Part of Series
Set in the early industrial revolution and the great canal building age, a young Jane Austen takes on the role of detective as she seeks to solve the mysterious events at the Oxford canal terminus. Nearing completion, convicts work on completing the wharf overseen by the charming secretary Mr George, who shows Jane around. A rude convict Gardiner does not make a good impression though. When Gardiner goes missing and canal funds turn up short, an exciting manhunt ensues but Jane begins to expect something suspicious about the secretary and the reasons why Gardiner was in prison. Were Jane's first impressions very wrong about the relative merits of the convict and the secretary? With the ever-present Austen spirit, Jane with notebook in hand, boldly overcomes the obstacles to finding the truth and expose the secrets. Inspired by Austen's third novel Pride and Prejudice (working title First Impressions).
Author

My journey to becoming an author has been a roundabout one, taking in many other careers. I grew up on the edge of Epping Forest and was that dreamy kind of child who was always writing stories. After reading English at Cambridge, I decided to find out as much as I could about the wider world so joined the Foreign Office and served in Poland. My work as a diplomat took me from the high point of town twinning in the Tatra Mountains to the low of inspecting the bottom of a Silesian coal mine. On leaving Poland, I exchanged diplomacy for academia and took a doctorate in the literature of the English Romantic Period at Oxford. I then joined Oxfam as a lobbyist on conflict issues, campaigning at the UN and with governments to lessen the impact of conflict on civilians living in war zones - a cause about which I still feel very passionate. Married with three children, I now live in Oxford between two rivers, surrounded by gargoyles, beautiful sandstone buildings and ancient trees.
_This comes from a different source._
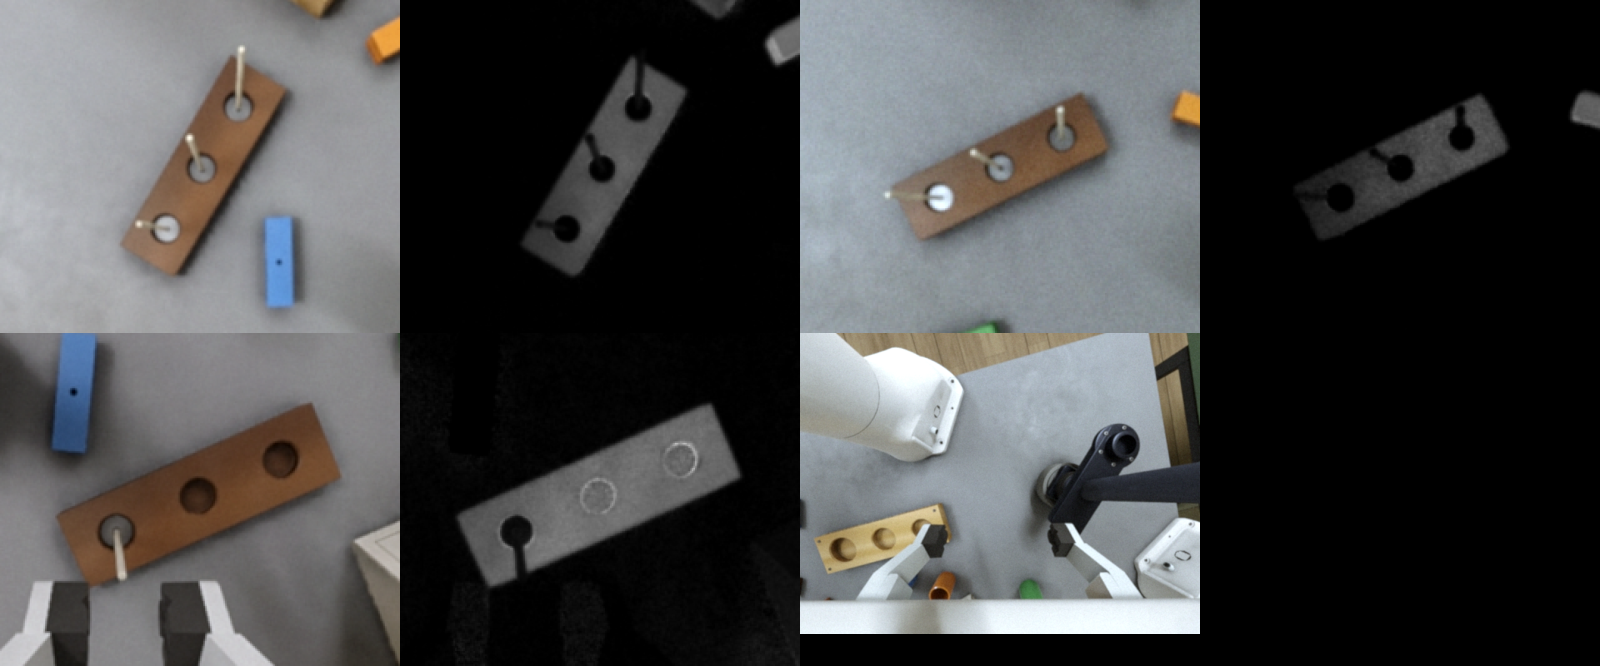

My first novel, 'The Diamond of Drury Lane', won the Waterstone's Children's Book Prize 2006 and the Nestle Children's Book Prize 2006 (formerly known as the Smarties Prize). I was also chosen by Waterstone's in 2007 as one of their 'Twenty-five authors for the future'. In the US, 'Secret of the Sirens' won the honor book medal of the Green Earth Book Award. My latest series, which starts with Mel Foster and the Demon Butler, about an intrepid Victorian orphan who lives in a household of monsters, won Bronze in the Primary Teacher awards in 2015. The next part, Mel Foster and the Time Machine, has set the time-dial to arrive in 2016.